Part of Liverpool Biennial’s group exhibition A Needle Walks Into a Haystack, Claude Parent (b. 1923) has followed the rules of ‘fonction oblique’ for his Tate offering, an architectural principle he founded together with writer Paul Virilio in 1964. In ‘fonction oblique’, the importance of the diagonal line and of the deconstruction of space are paramount. So floors become slopes, up is sometimes down, and walls, floors, seating and walkways interchangeable. Parent and Virilio went on to write a book Vivre à l'oblique (Living on the Slope) but today, the only surviving architectural example of their collaboration is the bunker-like Church of Sainte-Bernadette du Banlay, in Nevers, built 1963-1966, which has no level floors and appears to undulate upwards to the altar. ‘Space’, say Parent and Virilio in their book, ‘should predominate over surface.’

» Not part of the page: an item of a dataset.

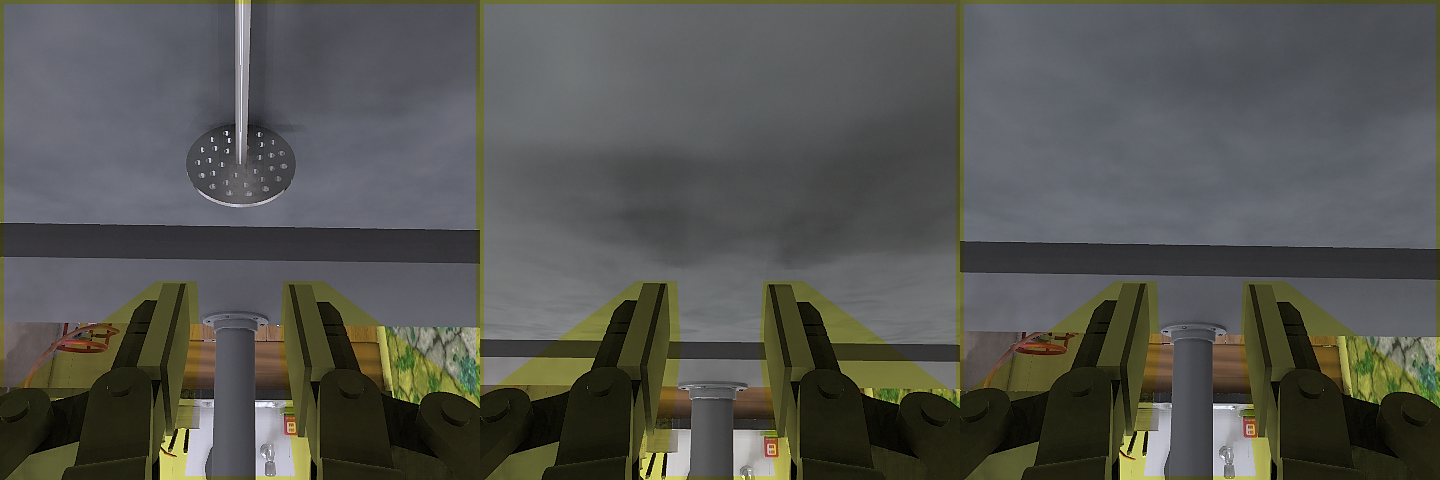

Parent was invited to construct the French pavilion to 1970’s Venice Biennale as a space to show art and although his participation marked the end of his work with Virilio (who refused to participate) it was a key moment for Parent, who installed a series of artificial slope landscapes that housed the Biennale artworks. Tate and the (Liverpool) Biennial took this pavilion as their starting point and asked Parent to reconfigure the space to make it, as Biennial curator Mai Abu ElDahab says, “into the museum you think it [Tate] should be or the way in which you think people should experience art.”
Parent has rendered his Hill of Art in light grey and sunshine yellow with the odd mesh-like transparent wall. The effect is rather calming and you are drawn around the space and encouraged to linger and lounge. Sixteen works are taken from the Tate collection, selected by Parent, which is important. This is a place of display: a conversation between art and architecture and not just a nostalgic architectural show-home. Two strands of Parent’s aesthetic interest can be identified: geometric abstraction (with works from Gillian Wise and even a little Carlos Cruz-Diez tucked in somewhere) and works that explore what architecture is or could be (Gustav Metzger, for example, or Francis Picabia).
You have to explore the space; this is not one to make one round and you’re done. Climbing the hill to discover Roy Lichtenstein’s iridescent blue Moonscape (1965) on the balcony, or rounding a dark corner to find Mark Leckey’s Felix Gets Broadcasted (2007). The process is repeatable, enjoyable, the ideas complex and satisfying. Thanks, Parent, I like my art like this.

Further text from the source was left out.